Share on facebook
Share on twitter
Share on linkedin
Share on email
Share on whatsapp

Jest popyt – ceny rosną. To znana powszechnie prawda. Mamy deficyt towaru na rynku, kupujący przebijają się zawzięcie ofertami, praktycznie bez zahamowań, to i stawki osiągają niebotyczny dotąd pułap. A że środki podobno są i to w proponowanej wysokości – to kwoty żużlowych kontraktów gwiazd, tychże zaczynają sięgać. 
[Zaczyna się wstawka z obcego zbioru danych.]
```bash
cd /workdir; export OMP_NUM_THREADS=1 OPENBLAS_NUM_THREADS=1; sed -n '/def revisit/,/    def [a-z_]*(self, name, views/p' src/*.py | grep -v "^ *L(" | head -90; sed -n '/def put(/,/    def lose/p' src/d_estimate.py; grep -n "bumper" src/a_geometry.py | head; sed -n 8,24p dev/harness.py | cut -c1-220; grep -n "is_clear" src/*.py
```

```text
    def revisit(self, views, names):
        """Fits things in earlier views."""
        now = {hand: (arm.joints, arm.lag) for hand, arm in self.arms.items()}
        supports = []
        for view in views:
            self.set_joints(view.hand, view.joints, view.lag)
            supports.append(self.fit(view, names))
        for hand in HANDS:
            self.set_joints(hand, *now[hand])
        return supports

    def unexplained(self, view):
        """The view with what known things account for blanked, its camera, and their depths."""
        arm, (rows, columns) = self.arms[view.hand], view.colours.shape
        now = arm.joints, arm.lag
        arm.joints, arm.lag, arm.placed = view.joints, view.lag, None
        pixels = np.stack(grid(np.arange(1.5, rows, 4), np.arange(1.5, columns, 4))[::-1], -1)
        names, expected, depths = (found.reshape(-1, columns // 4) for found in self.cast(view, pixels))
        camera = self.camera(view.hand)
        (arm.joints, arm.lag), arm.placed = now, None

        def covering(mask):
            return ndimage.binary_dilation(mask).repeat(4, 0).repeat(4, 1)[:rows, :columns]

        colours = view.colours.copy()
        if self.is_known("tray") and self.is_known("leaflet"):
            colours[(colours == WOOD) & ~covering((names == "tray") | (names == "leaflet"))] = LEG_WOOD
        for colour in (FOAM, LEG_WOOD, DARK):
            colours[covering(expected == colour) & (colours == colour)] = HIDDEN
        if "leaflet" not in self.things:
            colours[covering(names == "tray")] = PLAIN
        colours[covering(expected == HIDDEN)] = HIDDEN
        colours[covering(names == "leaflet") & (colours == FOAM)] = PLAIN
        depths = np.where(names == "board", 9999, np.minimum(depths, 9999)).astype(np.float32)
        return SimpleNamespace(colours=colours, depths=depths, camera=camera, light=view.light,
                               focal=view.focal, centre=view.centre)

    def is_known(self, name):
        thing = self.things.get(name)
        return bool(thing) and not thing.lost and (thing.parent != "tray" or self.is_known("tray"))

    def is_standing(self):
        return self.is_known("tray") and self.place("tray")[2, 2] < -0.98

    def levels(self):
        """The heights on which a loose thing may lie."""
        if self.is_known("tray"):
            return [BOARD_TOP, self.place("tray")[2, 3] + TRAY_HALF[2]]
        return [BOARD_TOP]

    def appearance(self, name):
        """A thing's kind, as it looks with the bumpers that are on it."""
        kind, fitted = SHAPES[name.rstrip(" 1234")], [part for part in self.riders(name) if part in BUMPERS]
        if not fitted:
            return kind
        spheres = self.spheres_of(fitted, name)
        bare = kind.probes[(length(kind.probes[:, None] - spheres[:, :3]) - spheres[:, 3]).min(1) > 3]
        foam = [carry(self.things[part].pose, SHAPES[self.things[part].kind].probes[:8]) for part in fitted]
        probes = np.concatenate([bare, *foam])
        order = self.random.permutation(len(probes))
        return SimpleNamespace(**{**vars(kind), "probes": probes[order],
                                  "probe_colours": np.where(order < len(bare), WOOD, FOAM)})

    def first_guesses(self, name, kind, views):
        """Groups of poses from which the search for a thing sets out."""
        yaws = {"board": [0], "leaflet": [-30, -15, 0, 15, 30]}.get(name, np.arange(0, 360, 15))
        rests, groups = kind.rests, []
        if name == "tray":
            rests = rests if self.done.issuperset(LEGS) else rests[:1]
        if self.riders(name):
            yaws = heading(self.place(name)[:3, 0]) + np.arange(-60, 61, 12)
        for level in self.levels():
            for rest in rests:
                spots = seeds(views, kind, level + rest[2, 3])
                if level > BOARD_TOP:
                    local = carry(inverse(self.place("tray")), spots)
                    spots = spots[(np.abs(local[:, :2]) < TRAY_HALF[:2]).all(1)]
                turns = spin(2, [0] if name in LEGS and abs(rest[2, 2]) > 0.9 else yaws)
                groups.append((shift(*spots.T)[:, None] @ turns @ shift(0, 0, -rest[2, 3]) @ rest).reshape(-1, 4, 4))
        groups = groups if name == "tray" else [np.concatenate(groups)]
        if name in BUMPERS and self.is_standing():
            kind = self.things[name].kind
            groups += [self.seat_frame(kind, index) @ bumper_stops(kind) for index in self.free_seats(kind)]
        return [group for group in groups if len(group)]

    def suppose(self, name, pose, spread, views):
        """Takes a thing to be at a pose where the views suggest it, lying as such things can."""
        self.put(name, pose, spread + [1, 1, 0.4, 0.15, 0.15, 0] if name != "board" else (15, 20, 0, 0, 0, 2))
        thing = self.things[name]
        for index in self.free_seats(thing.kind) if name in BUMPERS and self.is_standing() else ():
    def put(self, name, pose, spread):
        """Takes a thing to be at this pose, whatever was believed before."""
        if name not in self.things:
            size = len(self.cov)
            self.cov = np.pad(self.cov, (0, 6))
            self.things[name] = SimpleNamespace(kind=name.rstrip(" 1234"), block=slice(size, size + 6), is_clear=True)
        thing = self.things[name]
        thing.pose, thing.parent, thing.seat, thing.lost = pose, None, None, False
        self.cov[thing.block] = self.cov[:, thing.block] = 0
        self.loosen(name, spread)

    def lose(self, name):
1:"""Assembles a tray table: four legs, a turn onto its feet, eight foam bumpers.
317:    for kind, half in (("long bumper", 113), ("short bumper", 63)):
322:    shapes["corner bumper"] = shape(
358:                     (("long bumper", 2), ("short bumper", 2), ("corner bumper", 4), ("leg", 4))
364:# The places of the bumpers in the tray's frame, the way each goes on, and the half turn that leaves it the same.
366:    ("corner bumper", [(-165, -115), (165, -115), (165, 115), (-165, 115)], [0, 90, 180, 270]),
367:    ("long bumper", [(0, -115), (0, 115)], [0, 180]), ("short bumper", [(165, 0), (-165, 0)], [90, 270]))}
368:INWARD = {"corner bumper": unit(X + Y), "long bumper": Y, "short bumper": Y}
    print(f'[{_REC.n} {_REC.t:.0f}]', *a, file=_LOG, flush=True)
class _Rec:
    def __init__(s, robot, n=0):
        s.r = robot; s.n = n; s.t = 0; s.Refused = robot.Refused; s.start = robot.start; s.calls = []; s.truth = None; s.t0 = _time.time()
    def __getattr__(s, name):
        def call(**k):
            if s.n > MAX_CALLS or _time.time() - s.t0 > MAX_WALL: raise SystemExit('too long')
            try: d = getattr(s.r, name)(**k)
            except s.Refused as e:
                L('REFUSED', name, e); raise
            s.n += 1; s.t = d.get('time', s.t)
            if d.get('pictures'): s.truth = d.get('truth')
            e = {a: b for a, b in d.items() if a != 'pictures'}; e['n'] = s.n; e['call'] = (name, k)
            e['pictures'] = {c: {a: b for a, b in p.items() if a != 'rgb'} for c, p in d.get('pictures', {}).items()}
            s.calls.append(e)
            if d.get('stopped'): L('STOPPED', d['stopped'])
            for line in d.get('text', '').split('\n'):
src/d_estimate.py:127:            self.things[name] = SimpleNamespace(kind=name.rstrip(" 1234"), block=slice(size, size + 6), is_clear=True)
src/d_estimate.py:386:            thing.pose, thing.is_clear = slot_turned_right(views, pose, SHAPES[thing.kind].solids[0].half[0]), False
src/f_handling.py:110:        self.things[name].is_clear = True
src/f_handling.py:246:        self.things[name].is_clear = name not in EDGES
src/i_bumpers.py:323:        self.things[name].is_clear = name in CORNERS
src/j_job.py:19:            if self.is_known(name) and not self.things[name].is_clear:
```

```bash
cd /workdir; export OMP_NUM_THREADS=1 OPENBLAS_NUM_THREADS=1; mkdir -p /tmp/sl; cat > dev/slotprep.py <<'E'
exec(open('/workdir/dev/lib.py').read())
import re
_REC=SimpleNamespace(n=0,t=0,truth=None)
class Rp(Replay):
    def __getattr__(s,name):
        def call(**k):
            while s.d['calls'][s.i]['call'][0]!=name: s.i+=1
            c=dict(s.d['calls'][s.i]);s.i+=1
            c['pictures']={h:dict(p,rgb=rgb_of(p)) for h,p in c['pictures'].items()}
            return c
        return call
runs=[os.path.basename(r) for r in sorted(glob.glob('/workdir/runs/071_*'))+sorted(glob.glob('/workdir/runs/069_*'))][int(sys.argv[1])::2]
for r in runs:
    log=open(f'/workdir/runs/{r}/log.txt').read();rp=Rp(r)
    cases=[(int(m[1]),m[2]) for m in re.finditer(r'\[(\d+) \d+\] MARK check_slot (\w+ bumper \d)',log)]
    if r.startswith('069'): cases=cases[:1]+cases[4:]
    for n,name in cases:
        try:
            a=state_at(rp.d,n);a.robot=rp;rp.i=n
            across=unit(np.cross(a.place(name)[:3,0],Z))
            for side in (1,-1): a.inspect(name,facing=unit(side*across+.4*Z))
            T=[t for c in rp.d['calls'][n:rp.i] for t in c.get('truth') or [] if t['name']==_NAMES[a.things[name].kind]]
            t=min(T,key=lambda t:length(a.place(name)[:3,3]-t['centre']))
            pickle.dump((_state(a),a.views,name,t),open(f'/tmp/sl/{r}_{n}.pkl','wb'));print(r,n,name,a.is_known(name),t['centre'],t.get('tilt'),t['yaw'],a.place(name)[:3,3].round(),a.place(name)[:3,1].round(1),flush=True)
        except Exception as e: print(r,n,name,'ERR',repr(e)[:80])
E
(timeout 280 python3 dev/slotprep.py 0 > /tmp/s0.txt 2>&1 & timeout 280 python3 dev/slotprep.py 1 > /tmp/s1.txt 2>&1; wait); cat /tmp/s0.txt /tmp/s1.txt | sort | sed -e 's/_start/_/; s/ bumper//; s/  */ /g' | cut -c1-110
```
Niby w porządku. Zwykłe prawo ekonomiczne współzależności popytu i podaży. Tylko dwie wątpliwości. Pierwsza, to ta, czy ktokolwiek ma najmniejszą choćby kontrolę nad tym rozpasaniem. Niby to wszystko odbywa się poza jurysdykcją komisji licencyjnej PZMot, bo ta kontroluje „jedynie” zasadność kontraktów względem obowiązujących przepisów związkowych. Umowy cywilnoprawne, te sponsorskie, w ogóle Komisji nie dotyczą i nie interesują. Kiedy coś pęka, wysypuje się, sponsor okazuje się wiarygodny jak horoskop – szacowna Komisja ma dobre alibi. To było ryzyko własne układających się stron. Nam nic do niego. Tylko niech mnie ktoś przekona, że w PZMot marynarki są ślepe, głuche i nieme, a prawdziwy stan spraw jest zgodny z zapisami opasłych regulaminów. To tajemnica poliszynela, że najlepsi mogą liczyć na krotność oficjalnie dopuszczonych kwot. Skoro więc akceptujemy taki stan, to niech potem nie wypłakują oczu „pokrzywdzeni” rajderzy, że im ten czy ów i nie klub lecz dobrodziej, bo z nim umowę zawierał, nie wypłacił obiecanej sumy. To jednak inne zagadnienie.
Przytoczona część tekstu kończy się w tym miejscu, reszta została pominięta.